Фастер указал на труп молодой девушки, красота которой, не тронутая тлением, хорошо проглядывалась сквозь полиэритан. И оба осторожно уложили ее в только что приготовленное углубление. Последнее движение тела. Последний, прощальный блеск исчезающих звезд. Последний знак внимания со стороны еще живущих…
– Жалко таких… — Линд говорил то, что на самом деле думал. Несколько секунд он полюбовался живописным узором ее лица и махнул рукой. Еще через пару минут на этом месте образовался бугор свежеизрытого песка. — Кто там на очереди?

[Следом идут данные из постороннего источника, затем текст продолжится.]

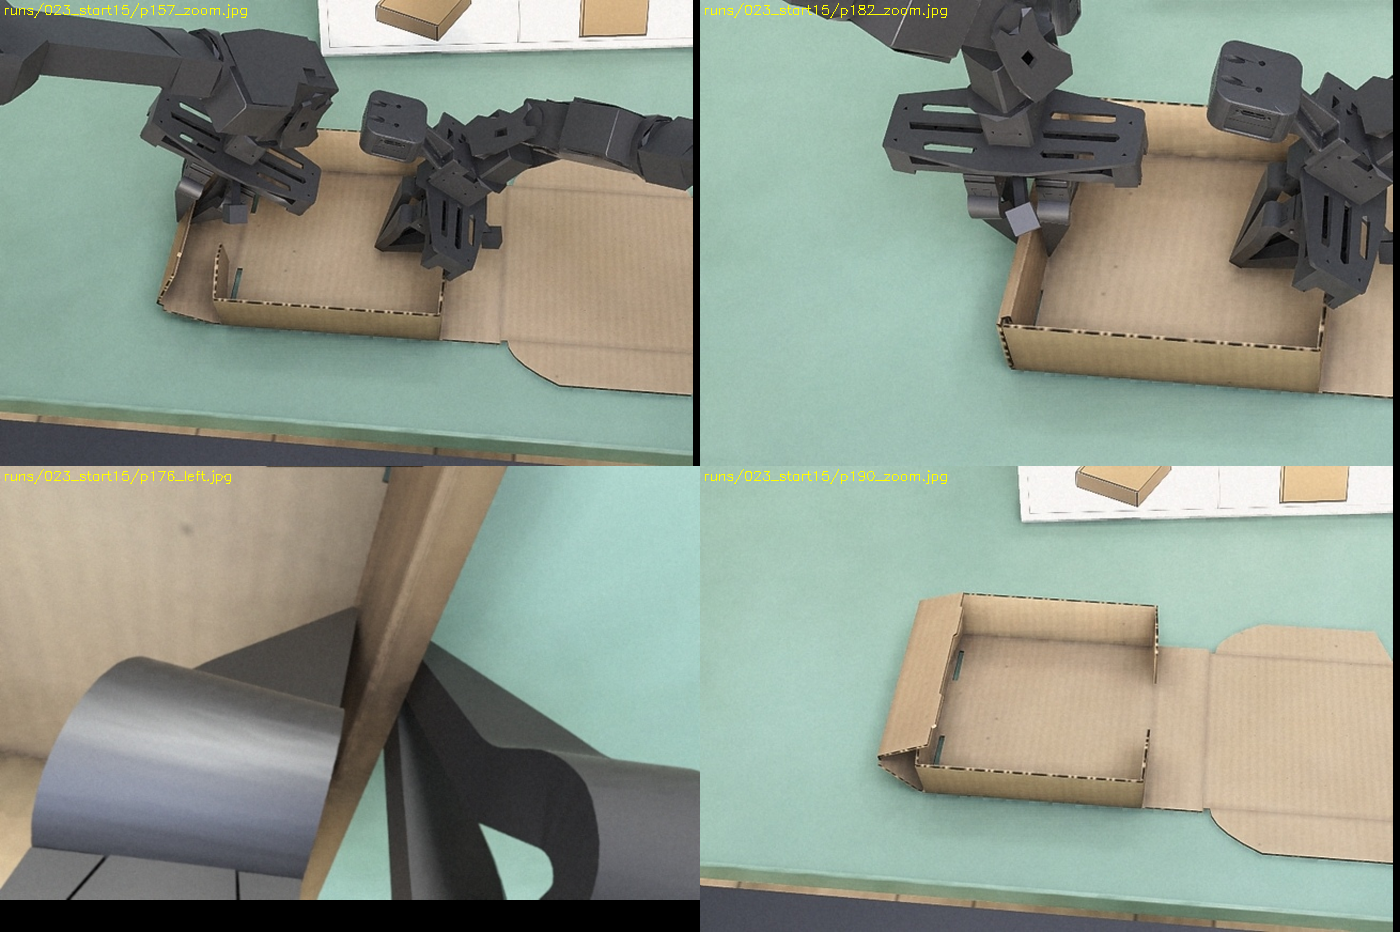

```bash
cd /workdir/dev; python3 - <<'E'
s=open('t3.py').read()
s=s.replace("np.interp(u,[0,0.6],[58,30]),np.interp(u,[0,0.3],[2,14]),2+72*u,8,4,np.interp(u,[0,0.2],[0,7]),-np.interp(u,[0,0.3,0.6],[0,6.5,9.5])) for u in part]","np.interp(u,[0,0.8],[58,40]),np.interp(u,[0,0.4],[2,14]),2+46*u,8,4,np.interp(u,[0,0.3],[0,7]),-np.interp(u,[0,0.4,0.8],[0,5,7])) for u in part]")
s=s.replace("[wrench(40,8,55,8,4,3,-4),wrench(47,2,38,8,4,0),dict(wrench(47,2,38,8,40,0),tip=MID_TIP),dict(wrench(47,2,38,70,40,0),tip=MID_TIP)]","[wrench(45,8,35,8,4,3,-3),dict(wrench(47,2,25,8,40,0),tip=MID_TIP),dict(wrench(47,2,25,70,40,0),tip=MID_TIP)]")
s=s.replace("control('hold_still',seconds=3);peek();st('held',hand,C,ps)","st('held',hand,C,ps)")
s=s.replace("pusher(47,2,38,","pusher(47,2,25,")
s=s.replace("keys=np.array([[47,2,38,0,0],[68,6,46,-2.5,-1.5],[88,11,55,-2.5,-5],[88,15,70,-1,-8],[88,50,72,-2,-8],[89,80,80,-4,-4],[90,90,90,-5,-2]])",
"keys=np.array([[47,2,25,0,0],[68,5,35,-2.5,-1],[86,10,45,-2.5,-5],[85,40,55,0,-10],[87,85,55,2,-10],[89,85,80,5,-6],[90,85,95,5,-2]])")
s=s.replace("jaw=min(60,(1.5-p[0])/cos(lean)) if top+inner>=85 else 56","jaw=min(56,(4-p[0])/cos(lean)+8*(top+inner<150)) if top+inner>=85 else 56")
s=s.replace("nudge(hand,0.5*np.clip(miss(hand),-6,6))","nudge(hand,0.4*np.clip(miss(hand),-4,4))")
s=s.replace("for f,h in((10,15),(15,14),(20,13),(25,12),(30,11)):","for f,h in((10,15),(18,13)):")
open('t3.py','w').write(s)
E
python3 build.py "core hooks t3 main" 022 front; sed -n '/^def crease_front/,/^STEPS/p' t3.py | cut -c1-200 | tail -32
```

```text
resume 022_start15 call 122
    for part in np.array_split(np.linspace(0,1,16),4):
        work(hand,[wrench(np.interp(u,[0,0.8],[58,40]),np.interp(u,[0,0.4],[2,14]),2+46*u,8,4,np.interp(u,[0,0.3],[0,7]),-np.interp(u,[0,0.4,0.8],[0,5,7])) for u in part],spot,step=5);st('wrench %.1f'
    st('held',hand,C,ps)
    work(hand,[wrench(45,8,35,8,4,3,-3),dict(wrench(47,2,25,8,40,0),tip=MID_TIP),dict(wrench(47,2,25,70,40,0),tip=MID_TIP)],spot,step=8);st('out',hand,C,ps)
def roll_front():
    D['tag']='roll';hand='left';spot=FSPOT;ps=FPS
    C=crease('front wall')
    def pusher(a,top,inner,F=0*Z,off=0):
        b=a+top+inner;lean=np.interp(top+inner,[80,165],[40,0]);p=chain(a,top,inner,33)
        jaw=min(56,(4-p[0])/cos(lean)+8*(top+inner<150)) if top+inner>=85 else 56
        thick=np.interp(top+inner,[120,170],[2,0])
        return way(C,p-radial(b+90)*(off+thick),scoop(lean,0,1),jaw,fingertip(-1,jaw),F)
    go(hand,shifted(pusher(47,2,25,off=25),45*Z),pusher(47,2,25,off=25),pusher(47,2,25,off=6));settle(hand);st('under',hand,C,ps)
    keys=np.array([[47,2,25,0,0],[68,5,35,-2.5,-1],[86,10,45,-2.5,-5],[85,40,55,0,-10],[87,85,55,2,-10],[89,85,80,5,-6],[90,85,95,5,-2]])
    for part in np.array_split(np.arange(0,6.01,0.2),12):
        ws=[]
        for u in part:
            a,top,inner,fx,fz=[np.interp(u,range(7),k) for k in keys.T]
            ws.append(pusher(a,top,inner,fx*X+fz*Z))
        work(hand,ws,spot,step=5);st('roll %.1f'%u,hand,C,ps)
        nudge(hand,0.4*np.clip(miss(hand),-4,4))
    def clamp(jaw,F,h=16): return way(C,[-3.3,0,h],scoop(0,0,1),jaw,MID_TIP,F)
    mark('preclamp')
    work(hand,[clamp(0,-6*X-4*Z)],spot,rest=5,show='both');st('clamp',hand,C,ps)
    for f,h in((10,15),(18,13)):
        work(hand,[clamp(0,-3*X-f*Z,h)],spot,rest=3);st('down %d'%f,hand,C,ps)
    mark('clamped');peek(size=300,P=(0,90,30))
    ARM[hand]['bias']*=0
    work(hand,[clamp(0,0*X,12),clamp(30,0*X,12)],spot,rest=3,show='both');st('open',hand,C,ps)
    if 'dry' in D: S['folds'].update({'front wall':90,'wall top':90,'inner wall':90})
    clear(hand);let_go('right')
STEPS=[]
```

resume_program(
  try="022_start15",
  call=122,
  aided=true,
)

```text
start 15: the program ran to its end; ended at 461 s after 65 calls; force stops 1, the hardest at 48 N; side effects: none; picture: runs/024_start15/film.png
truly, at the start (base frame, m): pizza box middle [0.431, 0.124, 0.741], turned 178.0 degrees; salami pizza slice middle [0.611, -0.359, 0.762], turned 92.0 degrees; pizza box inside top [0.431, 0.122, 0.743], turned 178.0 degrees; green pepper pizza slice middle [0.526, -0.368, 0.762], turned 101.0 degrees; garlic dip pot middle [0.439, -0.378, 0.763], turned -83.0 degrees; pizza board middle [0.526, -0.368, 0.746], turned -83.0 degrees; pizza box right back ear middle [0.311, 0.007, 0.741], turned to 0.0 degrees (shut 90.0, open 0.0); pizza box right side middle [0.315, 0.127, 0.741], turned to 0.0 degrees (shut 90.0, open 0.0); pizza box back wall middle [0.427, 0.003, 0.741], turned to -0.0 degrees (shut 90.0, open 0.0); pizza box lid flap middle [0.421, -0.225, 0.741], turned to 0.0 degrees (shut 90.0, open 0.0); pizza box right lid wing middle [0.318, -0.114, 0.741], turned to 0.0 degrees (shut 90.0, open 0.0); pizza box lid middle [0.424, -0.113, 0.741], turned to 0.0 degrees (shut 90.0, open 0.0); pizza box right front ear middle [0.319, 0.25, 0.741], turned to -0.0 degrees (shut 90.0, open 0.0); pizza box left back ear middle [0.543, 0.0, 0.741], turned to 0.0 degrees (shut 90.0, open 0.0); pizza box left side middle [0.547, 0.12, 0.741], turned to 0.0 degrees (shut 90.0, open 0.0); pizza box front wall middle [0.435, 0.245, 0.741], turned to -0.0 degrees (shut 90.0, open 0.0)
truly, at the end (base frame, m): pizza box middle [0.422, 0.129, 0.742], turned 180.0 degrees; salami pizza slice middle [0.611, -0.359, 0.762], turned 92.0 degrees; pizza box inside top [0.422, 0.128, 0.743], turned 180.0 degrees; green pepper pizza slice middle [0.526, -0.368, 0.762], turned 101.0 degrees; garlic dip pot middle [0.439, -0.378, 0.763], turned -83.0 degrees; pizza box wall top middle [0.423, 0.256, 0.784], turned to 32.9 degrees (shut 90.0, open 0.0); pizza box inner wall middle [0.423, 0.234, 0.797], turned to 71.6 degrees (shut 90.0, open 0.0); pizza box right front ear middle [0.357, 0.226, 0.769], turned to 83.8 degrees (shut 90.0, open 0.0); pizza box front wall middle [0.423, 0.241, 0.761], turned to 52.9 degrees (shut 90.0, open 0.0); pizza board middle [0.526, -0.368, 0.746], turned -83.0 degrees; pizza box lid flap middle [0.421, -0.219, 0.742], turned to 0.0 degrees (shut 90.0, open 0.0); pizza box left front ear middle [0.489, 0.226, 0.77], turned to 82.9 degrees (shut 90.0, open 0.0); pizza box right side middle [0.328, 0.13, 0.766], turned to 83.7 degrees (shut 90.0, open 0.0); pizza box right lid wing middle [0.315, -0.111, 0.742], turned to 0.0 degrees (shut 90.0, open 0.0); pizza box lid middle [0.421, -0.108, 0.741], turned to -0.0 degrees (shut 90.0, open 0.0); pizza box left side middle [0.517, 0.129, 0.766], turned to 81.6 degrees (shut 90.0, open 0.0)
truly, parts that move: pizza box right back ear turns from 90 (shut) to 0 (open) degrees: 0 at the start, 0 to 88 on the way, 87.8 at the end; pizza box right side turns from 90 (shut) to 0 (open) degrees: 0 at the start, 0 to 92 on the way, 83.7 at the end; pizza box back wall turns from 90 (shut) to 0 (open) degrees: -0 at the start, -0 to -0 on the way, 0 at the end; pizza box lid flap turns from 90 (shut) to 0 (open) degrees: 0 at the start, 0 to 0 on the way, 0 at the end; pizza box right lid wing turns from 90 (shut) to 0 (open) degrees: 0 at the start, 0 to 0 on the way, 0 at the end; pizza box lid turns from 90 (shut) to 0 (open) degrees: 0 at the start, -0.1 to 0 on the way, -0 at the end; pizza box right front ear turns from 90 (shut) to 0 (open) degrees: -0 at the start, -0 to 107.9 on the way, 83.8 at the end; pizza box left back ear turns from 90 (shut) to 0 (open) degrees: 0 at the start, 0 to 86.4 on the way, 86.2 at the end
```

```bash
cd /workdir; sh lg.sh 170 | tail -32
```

– По виду какой-то профессор, — Фастер пододвинул труп поближе к краю контейнера.
– Послушай, ты и здесь читаешь свои молитвы? — врач резко сменил тему разговора, желая, быть может, внести некое разнообразие в тупую монотонность механической работы. — Хоть бы рассказал какой-нибудь анекдот, а то все молчишь и молчишь… Всяко веселее стало бы.
Фастер, рассказывающий анекдоты, если такое мыслимо вообразить, являлся бы сенсацией дня, поэтому Линд и не пытался скрывать иронию своих слов. Его напарник частенько игнорировал вопросы, будь в них пошлость или глумление над верой. Скорей всего, он отмолчался бы и сейчас, но потом все же нехотя пробурчал:
– Не имею к ним пристрастия. Пустое занятие для пустых людей.
– Извини, приятель, пусть каждый из нас остается при собственном мнении, но я тебе выскажу свое: все мы подохнем, уляжемся где-нибудь рядом и будем медленно догнивать, позабыв о бедах и радостях.
– А куда же денется душа? — радиосвязь, искажая естественный тембр голоса, делала его чужим, незнакомым, пришедшим из неведомой глубины. Причина, из-за которой Линду вдруг показалось, что не Фастер, а некий дух из потустороннего мира гулко и внушительно спросил его: «А КУДА ЖЕ ДЕНЕТСЯ ДУША?».